The proposed patch is written without taking into account this issue,
and the patch has a lot of logic that's not necessary. There is no
point in referring to recovery.conf in the code and the tests, as
well.

Anyway, a second reason why I am not cool with the patch is that the
contents written by pg_createsubscriber are entirely erased from
existence, and I see a good point in keeping a trace of them at least
for post-operation debugging purposes. With all that in mind, I came
up with the following solution, which is able to fix what you want to
address (aka not load any of the recovery parameters written by the
tool if you reactivate a standby with a new signal file), while also
satisfying my condition, which is to keep a track of the parameters
written. Hence, let's:
- forget about the changes in recovery_gen.c.

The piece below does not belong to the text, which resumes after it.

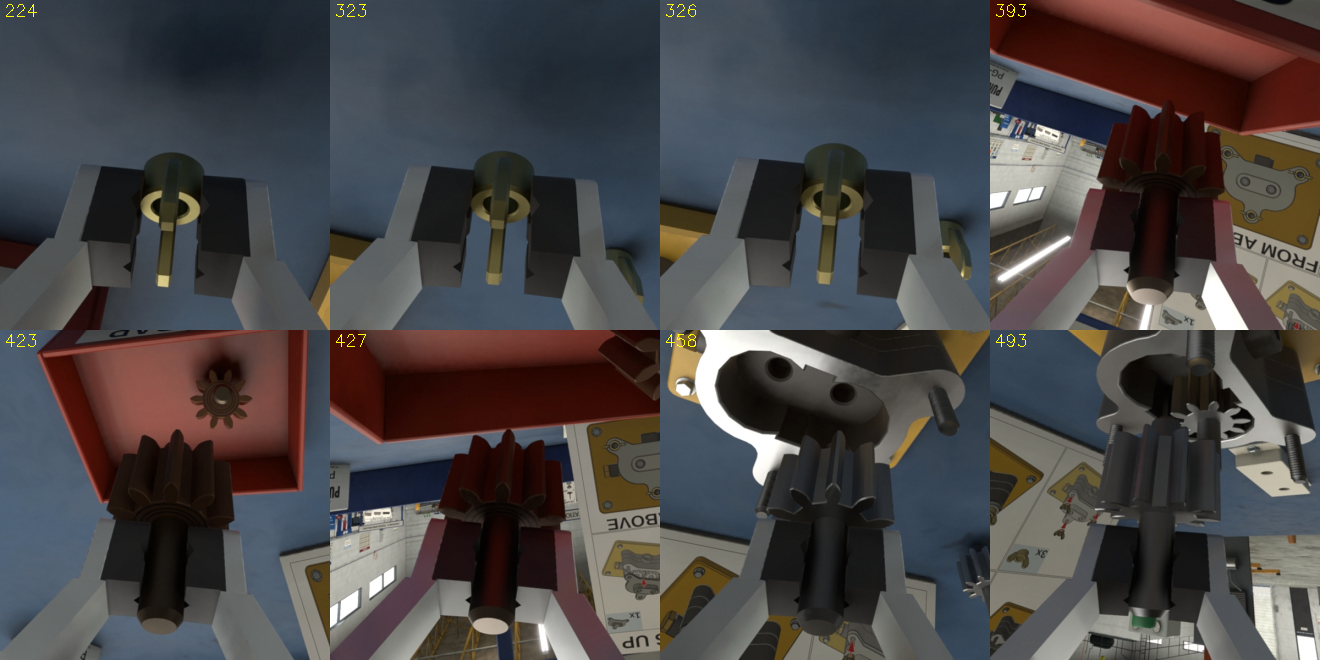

- call WriteRecoveryConfig() with only one line added in the contents
written to the "recovery" file (which is postgresql.conf.auto, okay):
include_if_exists = 'pg_createsubscriber.conf'
- Write the parameters generated by pg_createsubscriber to this new
configuration file.
- In the exit callback, call durable_rename() and rename
pg_createsubscriber.conf to a pg_createsubscriber.conf.old. There is
no need to cache the backend version or rely on a connection. We'll
unlikely see a failure. Even if there is a failure, fixing the
problem would be just to move or delete the extra file, and
documenting that is simpler.

All that points to the direction that we may not want to backpatch any
of this, considering these changes as improvements in usability.